Spatial data adds a geographic dimension to a qualitative and/or quantitative data set, situating it in a particular location within a coordinate system relative to other data points. (The coordinate system can be a real-world system or a locally created one used to meet the needs of a particular project.)
Spatial datasets, in general, come in two distinct forms, vector data (points, lines, and polygons) and raster (or pixel data). Raster and vector data can come together in the creation of a wide variety of mapping projects, from a traditional figure with an explanatory legend and caption, such as might appear in an academic text, to an online interactive platform that allows for the searching or filtering of thousands of pieces of spatial data or hundreds of historical maps.
Vector data includes points, lines, or polygons (shapes made up of straight lines) containing spatial information that represent some sort of feature or event in a physical or imagined landscape and may contain other types of qualitative or quantitative information, called attributes. A point may represent a tree, a city, or a moment in time. Lines might indicate the street grid of a town, the path someone traveled across the world, or a social link between two communities. Polygons can mark the boundaries of a country or voting district, the catchment area of a river, or a single city block.

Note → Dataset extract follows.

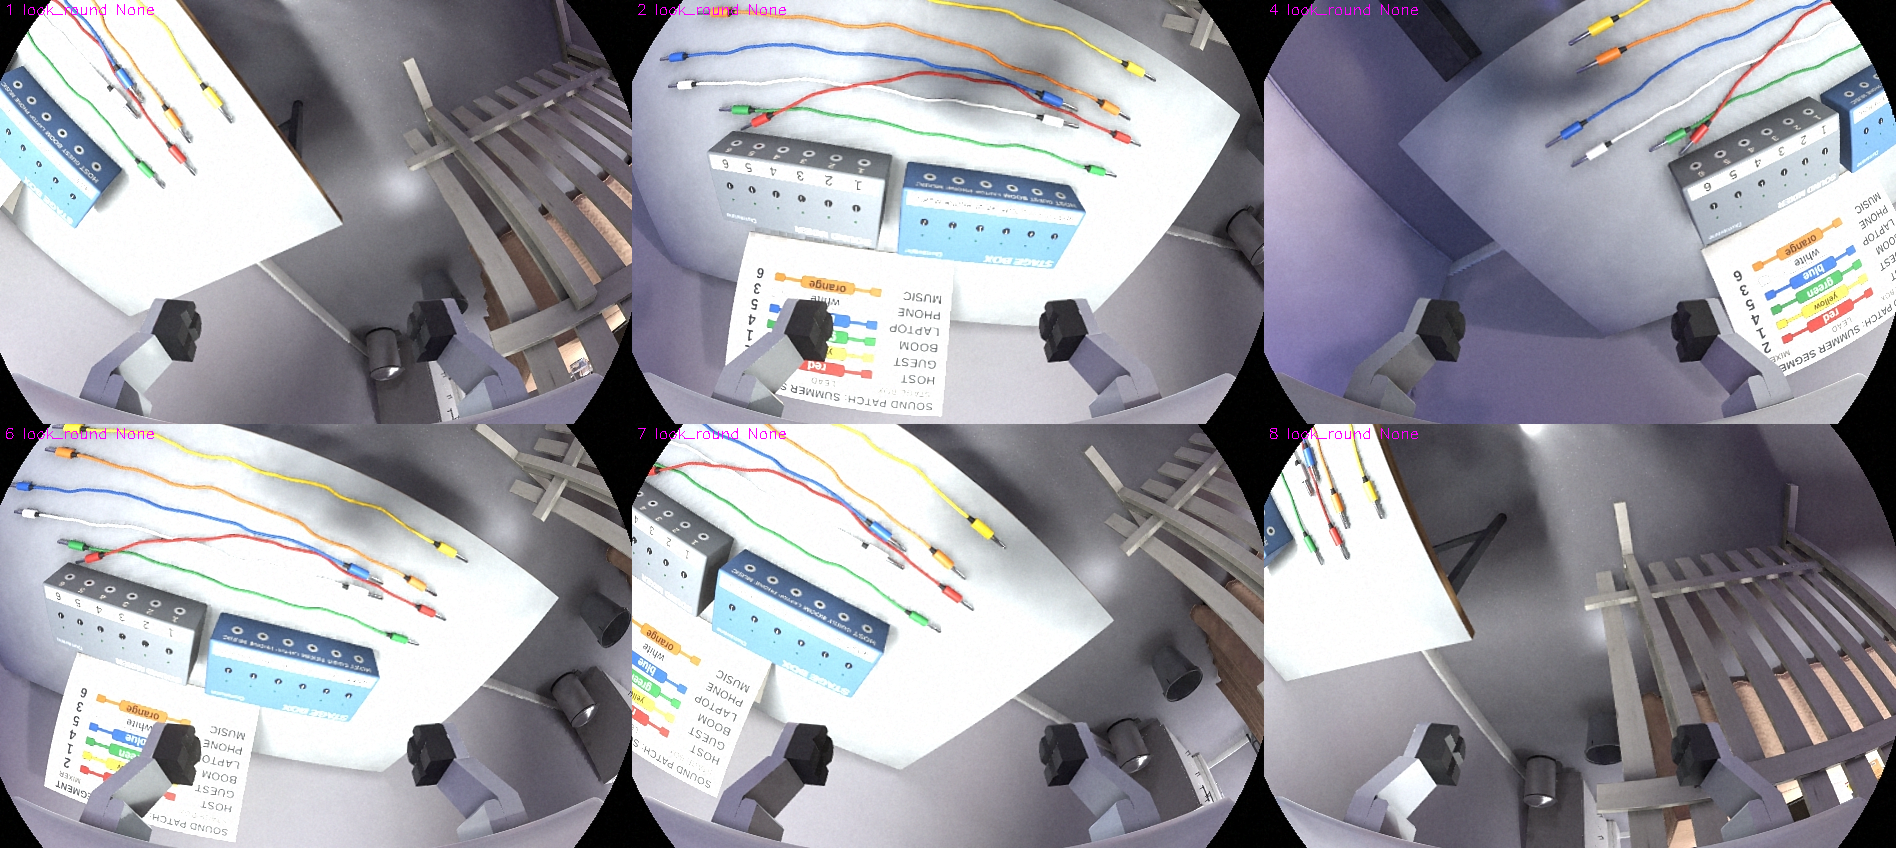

For example, the relatively simple and ongoing World Travel and Description project from the Burn's Library collection pictured below uses vector point data to offer a selection of images and accounts from individuals and their observations about how the cities and landscapes they visited appeared. Users can filter the point data by data or search for particular location names in the search bar.
Raster consists of "cells" of data covering a specific area (its extent), with attribute values in each cell representing a particular characteristic. It may still consist of points, lines, and polygons, but these shapes are themselves composed of pixels (the way a jpeg or other image file type is).
Data of this type may take many forms, such as satellite imagery containing vegetation or elevation data, precipitation maps, or even an historical map, which has been given a spatial reference. Unlike vector data, raster data has a particular resolution, meaning each pixel represents a particular geographic region of a specific size.
Most projects combine various forms of vector and raster datasets.